“The Gallows” needs to hang itself

July 10, 20156 min

This review is property of thecinemen.com. On July 6, two film critics went into a theater and the following is an actual account of what befell them during a screening of “The Gallows.” Names were not changed to protect the families of anybody.

Films that begin with found footage warnings have become so ubiquitous in recent years that I have a hard time not rolling my eyes and sighing when I see them pop up on screen. There was a time that audiences fell for that sort of thing back in “The Blair Witch Project” days and to some extent it was fun to believe that same thing with the first “Paranormal Activity”. However, now it is almost a sure kiss of death for me.

“The Gallows” begins with one of those silly disclaimers and lets the audience know that the footage was found and property of some police station somewhere. It doesn’t matter where or with whom because, well, who cares.

“The Gallows” opens with a fuzzy camcorder recording of a school play where a student befalls an accident and is hung by the gallows that were meant as a prop.

Flash-forward a few years and we are brought into a group of modern day douche bag teens that are acting out the same play. They discover that a stage door doesn’t lock and decide to break into the school late at night. Because, of course they do.

Once inside, an evil spirit starts tormenting them and taking them down one by one. In true found footage genre fashion everything that you have seen before in these types of movies happens but is far less interesting way.

“The Gallows” is filled with horrible characters that you immediately want to die. I don’t mean in the way that “Scream” or “Friday the 13th” handled characters. These are just really horrible kids. They pick on nerds, they are egotistical and they are completely free of any sort of morality that would make them relatable.

The acting is atrocious too. I mean really bad. I love B movies and all sorts of horror films but this one has acting that drags and has no purpose but to space out the runtime of the movie. If you cut out all the bad dialogue and pointless scenes this could have been an interesting twenty-minute short film.

It relies heavily on cheap jump scares that you see coming from miles away. It really offers nothing new. It literally fails on everything that it tries to accomplish and almost had me walking out of the theater.

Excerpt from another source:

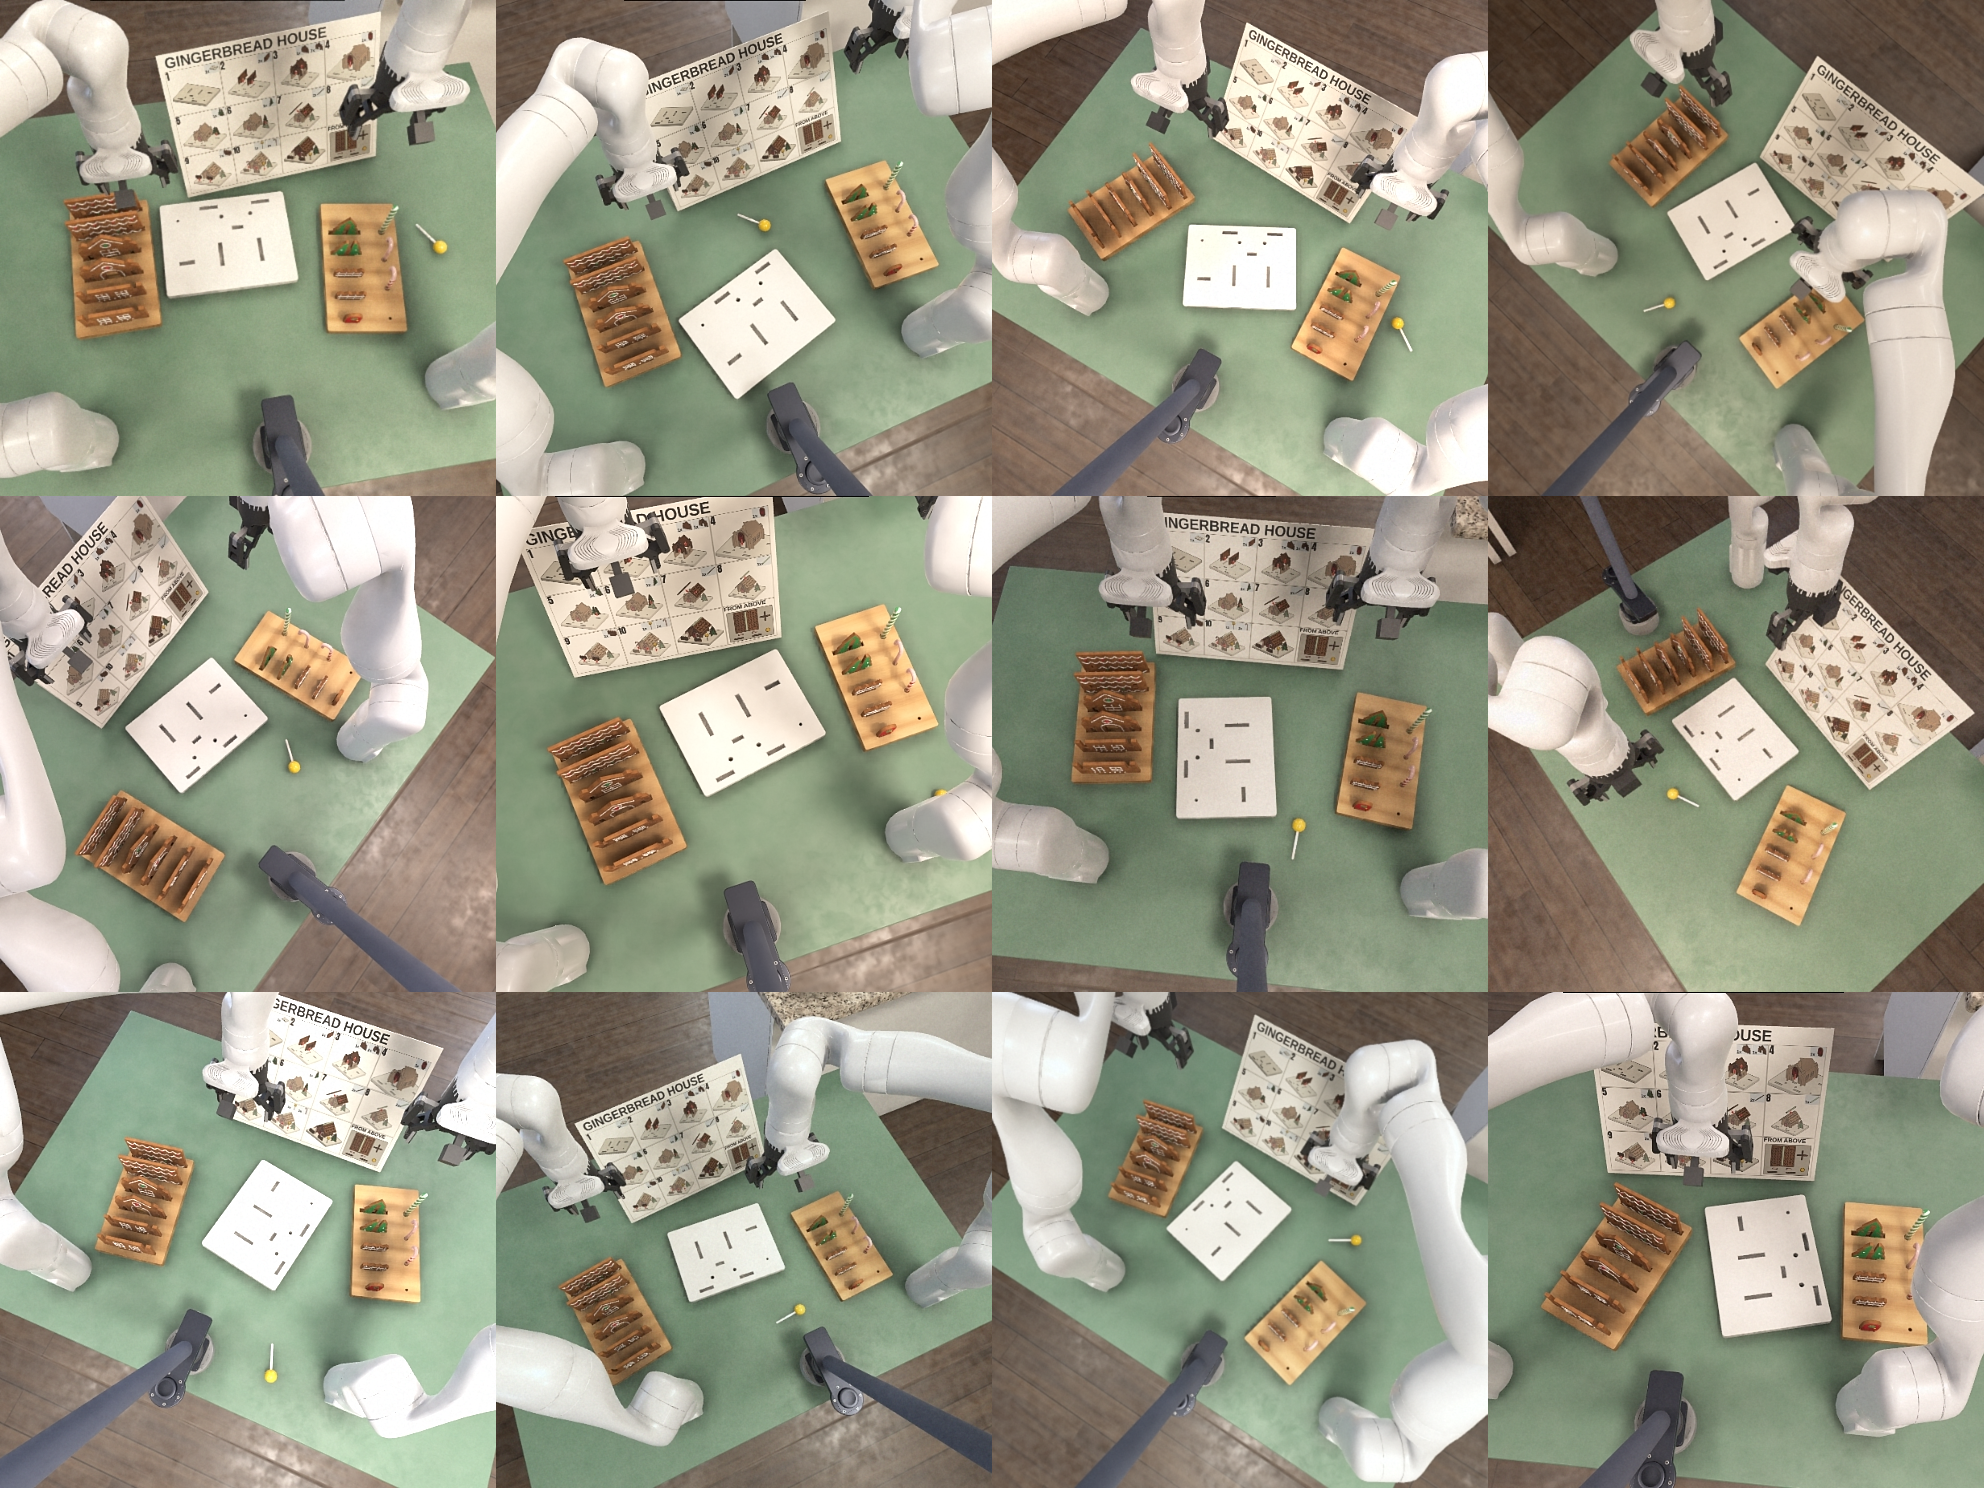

Right when I think found footage films need to take a break, something profound comes out and changes my mind, like in the case of “The Taking of Deborah Logan,” or “The Sacrament.” This however, reminds me that for every diamond there are 40 turds that wash up on the beach before you get to the good stuff.

All I wanted from this movie was it to end and it even made me wait for that. The killer is a rip-off of Batman’s the Scarecrow and the story surrounding him is completely contrived and forced to give another delineation of why this genre needs to take a break or get creative.

Oh my god! I just heard someone behind me! I’m gonna go check it out, I’ll be right back….

This “The Gallows” review was never heard from again.